Verteidigung im Högel-Prozess zweifelt Morde an

Verteidigung im Högel-Prozess zweifelt Morde an
Die Anwälte der ehemaligen Chefs von Niels Högel bezweifeln, dass der Patientenmörder wirklich alle ihm zur Last gelegten Taten begangen hat. Sie decken Unstimmigkeiten auf und fragen nach der Glaubwürdigkeit des Zeugen.

Oldenburg (epd). Widersprüche und Irritationen haben den fünften Verhandlungstag im Prozess gegen sieben frühere Vorgesetzte des Patientenmörders Niels Högel geprägt. In zwei Fällen stellten die insgesamt 18 Verteidiger am Mittwoch vor dem Oldenburger Landgericht infrage, ob der Zeuge Högel überhaupt für die ihm zur Last gelegten Todesfälle verantwortlich ist. Im ersten Fall soll Högel laut Dienstplan erst Stunden später zur Arbeit gekommen sein. Im zweiten Fall passen Namen und Zimmernummer einer mutmaßlich von Högel getöteten Frau nicht zusammen.

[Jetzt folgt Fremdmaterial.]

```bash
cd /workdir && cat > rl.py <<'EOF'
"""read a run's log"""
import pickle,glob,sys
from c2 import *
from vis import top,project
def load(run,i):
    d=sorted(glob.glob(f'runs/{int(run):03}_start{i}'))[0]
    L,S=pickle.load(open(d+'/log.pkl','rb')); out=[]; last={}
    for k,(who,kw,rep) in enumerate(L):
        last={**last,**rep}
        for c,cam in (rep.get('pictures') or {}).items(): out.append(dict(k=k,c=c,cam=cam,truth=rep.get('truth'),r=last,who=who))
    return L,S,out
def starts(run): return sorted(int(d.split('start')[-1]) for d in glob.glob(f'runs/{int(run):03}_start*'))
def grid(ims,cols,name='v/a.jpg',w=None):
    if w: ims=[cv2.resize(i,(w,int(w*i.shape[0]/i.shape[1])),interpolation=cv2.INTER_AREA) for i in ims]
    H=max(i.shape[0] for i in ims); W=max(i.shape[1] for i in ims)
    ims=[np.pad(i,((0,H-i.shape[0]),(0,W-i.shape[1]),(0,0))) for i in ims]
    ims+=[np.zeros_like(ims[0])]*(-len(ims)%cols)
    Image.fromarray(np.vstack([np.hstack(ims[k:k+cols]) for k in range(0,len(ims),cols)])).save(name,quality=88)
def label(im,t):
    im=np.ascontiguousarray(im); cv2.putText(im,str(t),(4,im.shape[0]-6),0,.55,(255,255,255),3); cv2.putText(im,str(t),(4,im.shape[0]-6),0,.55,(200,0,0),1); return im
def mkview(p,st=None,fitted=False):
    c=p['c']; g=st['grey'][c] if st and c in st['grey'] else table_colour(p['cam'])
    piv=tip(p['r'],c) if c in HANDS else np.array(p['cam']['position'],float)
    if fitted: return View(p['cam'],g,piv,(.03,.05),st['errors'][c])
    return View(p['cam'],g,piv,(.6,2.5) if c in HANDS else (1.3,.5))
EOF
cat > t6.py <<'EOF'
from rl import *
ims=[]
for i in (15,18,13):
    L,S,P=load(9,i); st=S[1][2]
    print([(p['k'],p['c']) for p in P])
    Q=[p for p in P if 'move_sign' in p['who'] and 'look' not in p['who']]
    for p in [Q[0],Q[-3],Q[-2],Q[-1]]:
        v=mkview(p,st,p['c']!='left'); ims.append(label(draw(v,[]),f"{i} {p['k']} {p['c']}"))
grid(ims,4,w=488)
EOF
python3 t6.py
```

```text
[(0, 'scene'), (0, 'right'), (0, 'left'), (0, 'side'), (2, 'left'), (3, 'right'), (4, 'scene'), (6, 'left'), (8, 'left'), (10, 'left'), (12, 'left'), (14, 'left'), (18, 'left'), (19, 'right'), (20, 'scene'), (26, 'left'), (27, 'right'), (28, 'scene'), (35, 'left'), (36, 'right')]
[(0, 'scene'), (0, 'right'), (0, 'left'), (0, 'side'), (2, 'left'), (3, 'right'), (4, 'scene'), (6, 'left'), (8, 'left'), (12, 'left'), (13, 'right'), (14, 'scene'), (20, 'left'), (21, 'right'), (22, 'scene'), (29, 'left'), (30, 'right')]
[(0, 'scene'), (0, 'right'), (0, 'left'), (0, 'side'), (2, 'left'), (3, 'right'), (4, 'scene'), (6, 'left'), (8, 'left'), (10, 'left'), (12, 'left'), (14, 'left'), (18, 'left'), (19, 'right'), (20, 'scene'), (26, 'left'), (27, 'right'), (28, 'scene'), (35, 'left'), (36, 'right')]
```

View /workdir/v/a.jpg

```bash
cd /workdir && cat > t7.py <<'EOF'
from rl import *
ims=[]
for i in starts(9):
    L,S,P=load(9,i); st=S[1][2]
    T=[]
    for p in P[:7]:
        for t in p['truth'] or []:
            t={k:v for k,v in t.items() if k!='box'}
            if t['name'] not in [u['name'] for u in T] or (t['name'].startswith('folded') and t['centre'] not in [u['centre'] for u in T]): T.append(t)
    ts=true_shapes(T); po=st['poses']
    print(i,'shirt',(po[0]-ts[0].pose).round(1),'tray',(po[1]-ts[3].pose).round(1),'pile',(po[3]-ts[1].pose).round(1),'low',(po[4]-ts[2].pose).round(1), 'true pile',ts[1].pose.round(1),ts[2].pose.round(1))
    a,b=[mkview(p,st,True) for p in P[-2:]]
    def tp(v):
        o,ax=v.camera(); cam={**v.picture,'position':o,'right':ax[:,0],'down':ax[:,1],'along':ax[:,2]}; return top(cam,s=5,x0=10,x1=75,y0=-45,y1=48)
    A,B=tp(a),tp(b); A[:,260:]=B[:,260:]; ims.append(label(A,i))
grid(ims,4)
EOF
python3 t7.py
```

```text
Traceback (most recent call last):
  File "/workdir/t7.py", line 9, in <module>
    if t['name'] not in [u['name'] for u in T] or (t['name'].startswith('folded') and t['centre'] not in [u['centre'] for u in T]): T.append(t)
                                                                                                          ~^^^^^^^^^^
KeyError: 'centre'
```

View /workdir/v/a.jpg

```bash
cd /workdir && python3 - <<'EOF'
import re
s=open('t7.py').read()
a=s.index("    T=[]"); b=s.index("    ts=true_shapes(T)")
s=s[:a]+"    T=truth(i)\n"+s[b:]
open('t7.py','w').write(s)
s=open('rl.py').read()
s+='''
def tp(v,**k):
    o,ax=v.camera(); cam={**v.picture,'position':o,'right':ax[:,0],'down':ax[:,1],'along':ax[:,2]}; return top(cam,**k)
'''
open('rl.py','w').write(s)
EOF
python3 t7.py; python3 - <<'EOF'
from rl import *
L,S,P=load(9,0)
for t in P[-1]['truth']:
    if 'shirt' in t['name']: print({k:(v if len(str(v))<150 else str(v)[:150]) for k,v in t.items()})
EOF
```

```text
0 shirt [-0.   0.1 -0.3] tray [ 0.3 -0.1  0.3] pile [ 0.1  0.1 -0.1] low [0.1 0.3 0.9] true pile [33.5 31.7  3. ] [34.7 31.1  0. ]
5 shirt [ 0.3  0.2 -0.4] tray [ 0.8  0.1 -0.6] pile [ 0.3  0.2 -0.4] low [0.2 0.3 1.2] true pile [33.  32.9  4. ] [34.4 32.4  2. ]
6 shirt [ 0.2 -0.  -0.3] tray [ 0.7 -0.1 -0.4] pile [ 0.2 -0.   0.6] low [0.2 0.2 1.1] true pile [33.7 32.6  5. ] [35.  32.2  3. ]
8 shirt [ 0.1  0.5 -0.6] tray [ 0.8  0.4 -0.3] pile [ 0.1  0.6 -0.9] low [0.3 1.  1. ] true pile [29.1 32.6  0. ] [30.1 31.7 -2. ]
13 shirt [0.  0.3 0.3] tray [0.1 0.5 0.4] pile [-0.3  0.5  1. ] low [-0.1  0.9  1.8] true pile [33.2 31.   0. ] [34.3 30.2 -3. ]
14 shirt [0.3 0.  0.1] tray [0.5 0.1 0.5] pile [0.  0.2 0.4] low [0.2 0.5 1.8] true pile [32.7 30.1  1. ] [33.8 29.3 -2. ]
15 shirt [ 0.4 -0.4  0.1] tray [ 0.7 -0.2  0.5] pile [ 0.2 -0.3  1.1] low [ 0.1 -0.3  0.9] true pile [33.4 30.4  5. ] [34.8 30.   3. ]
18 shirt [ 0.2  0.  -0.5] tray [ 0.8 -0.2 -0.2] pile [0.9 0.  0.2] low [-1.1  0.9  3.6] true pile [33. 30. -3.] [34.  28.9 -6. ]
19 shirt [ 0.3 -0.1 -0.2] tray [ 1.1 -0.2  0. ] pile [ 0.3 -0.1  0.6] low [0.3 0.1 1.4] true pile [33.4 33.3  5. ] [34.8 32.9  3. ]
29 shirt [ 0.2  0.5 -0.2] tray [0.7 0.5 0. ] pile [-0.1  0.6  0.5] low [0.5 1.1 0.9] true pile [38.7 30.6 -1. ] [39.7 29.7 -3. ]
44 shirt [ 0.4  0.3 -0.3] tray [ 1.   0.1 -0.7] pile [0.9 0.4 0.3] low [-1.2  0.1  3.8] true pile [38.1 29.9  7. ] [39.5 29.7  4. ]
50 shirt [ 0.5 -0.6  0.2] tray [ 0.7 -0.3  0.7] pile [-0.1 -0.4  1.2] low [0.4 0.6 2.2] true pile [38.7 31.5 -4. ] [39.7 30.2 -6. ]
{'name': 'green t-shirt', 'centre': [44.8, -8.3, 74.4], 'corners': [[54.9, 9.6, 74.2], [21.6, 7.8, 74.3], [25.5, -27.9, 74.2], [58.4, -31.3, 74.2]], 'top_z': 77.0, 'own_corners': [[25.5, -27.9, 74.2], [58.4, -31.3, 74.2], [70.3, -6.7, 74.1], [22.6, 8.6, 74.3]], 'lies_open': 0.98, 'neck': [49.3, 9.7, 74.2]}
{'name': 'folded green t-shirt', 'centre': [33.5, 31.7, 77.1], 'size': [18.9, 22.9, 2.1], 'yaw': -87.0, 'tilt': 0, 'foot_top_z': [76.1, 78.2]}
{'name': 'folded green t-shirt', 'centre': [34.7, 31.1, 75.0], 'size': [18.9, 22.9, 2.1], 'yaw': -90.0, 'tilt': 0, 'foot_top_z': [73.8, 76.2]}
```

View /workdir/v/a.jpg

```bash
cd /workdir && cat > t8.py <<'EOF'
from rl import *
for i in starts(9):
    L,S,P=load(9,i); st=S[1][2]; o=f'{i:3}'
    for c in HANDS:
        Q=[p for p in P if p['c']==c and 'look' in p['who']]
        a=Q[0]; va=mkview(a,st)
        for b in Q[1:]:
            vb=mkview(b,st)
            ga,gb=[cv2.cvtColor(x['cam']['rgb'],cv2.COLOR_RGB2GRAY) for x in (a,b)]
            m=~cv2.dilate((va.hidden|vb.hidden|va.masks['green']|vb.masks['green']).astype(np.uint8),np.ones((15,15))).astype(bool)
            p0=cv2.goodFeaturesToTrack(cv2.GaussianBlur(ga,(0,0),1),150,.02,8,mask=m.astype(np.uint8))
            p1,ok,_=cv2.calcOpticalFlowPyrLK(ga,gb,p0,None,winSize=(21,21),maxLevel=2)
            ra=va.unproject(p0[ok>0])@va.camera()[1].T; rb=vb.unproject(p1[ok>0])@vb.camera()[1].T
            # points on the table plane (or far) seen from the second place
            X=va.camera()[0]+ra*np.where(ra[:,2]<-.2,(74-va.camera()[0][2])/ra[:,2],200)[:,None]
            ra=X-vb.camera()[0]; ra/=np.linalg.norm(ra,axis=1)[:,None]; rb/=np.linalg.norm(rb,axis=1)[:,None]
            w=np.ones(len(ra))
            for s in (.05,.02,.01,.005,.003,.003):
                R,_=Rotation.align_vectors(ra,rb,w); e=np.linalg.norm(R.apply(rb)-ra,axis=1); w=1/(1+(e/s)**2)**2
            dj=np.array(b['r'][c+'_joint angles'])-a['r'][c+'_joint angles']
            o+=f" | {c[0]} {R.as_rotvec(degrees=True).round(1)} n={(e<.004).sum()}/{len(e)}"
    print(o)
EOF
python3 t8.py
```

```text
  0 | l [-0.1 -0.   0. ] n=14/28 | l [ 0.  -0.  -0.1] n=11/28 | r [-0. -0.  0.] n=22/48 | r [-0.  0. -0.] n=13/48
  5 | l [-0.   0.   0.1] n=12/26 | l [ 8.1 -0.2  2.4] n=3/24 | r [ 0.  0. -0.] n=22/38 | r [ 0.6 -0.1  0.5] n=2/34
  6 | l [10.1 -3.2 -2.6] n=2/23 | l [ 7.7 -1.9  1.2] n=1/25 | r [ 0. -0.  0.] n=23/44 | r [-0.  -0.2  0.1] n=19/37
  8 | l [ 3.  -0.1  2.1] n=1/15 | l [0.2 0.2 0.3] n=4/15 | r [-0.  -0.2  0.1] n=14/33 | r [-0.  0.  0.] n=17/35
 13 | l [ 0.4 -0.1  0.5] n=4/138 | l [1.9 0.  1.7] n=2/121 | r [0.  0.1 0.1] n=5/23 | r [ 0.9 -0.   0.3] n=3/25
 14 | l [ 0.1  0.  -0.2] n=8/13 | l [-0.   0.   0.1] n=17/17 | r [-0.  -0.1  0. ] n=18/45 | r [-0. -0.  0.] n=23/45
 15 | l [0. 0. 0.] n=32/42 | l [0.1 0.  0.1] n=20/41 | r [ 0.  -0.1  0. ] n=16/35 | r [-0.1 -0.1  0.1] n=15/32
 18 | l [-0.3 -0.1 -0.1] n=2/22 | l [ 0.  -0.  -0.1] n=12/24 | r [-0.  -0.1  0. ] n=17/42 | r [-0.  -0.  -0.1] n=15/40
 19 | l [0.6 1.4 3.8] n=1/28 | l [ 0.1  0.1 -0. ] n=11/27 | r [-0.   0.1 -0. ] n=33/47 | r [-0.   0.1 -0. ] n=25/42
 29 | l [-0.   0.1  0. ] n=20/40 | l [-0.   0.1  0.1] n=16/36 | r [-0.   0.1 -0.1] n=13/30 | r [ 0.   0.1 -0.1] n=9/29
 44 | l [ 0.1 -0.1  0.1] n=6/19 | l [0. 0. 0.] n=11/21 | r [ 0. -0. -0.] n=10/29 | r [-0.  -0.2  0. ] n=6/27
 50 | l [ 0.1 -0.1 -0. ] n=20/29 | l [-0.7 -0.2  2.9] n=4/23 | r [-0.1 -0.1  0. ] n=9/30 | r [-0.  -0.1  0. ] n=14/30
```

Der Vorsitzende Richter Sebastian Bührmann, die Staatsanwaltschaft und die 18 Verteidiger befragten Högel erneut stundenlang zu den acht zur Verhandlung stehenden Todesfällen in den Kliniken Oldenburg und Delmenhorst. Obgleich die Fälle zum Teil mehr als 20 Jahre zurückliegen, müssen sie für diesen Prozess neu bewiesen werden. Denn für die Angeklagten gilt die Unschuldsvermutung, wie Richter Bührmann erneut bentonte: „Die Uhren sind auf Null zurückgestellt.“

Angeklagt sind Ärzte, Verantwortliche aus der Pflege und ein früherer Geschäftsführer. Ihnen wird Beihilfe zur Tötung durch Unterlassen vorgeworfen. Aus Sicht der Staatsanwaltschaft hätten sie viele Mordtaten Högels mit an „Sicherheit grenzender Wahrscheinlichkeit“ verhindern können. Allen Angeklagten sei von bestimmten Zeitpunkten an klar gewesen, dass von Högel eine Gefahr für die Patienten ausgehe. (Az.: 5 Ks 20/16)

Wie bei den bisherigen Verhandlungstagen versuchten die Verteidiger, Widersprüche in der Anklage und bei Högel herauszuarbeiten. Immer wieder musste Högel Wissenslücken einräumen. Oft sagte er: „Ich kann mich nicht erinnern, aber ich kann auch nichts ausschließen.“

Teilweise widersprach Högel den Verteidigern: Bei dem im Widerspruch zu seinem Dienstplan stehenden Todesfall erinnerte Högel daran, dass er damals im Rahmen von Rufbereitschaften oder für Doppelschichten auch außerhalb seiner Kernarbeitszeiten im Krankenhaus war.

Der Todesfall einer weiteren Patientin blieb rätselhaft. Högel bestätigte, dass er die Frau, die mit einer Herz-Lungen-Maschine versorgt wurde, vergiftet habe. Er erinnere sich auch deshalb so gut an die Tat, weil diese technisch anspruchsvollen Geräte äußerst selten eingesetzt würden.

Aufgrund des Studiums der Patientenakten, die er für die Prozessvorbereitung als Erinnerungshilfe erhalten habe, sei er sicher gewesen, dass es sich bei der Patientin um Frau T. gehandelt habe, sagte Högel. Er wisse auch genau, dass Frau T. im Einzelzimmer Nummer 7 gelegen habe. Doch ein Verteidiger widersprach den Angaben und ließ auf den Monitoren im Gerichtssaal einen Stationsplan einblenden. Demnach hatte Frau T. auf Zimmer 15 gelegen, einem Doppelzimmer.

Der Ex-Krankenpfleger Högel war am 6. Juni 2019 vom Oldenburger Landgericht zu einer lebenslangen Haft wegen 85 Morden verurteilt worden. Bereits 2015 war er wegen weiterer Tötungen verurteilt worden. Er hatte Patienten mit Medikamenten vergiftet, um sie anschließend reanimieren zu können. So wollte er als Lebensretter glänzen.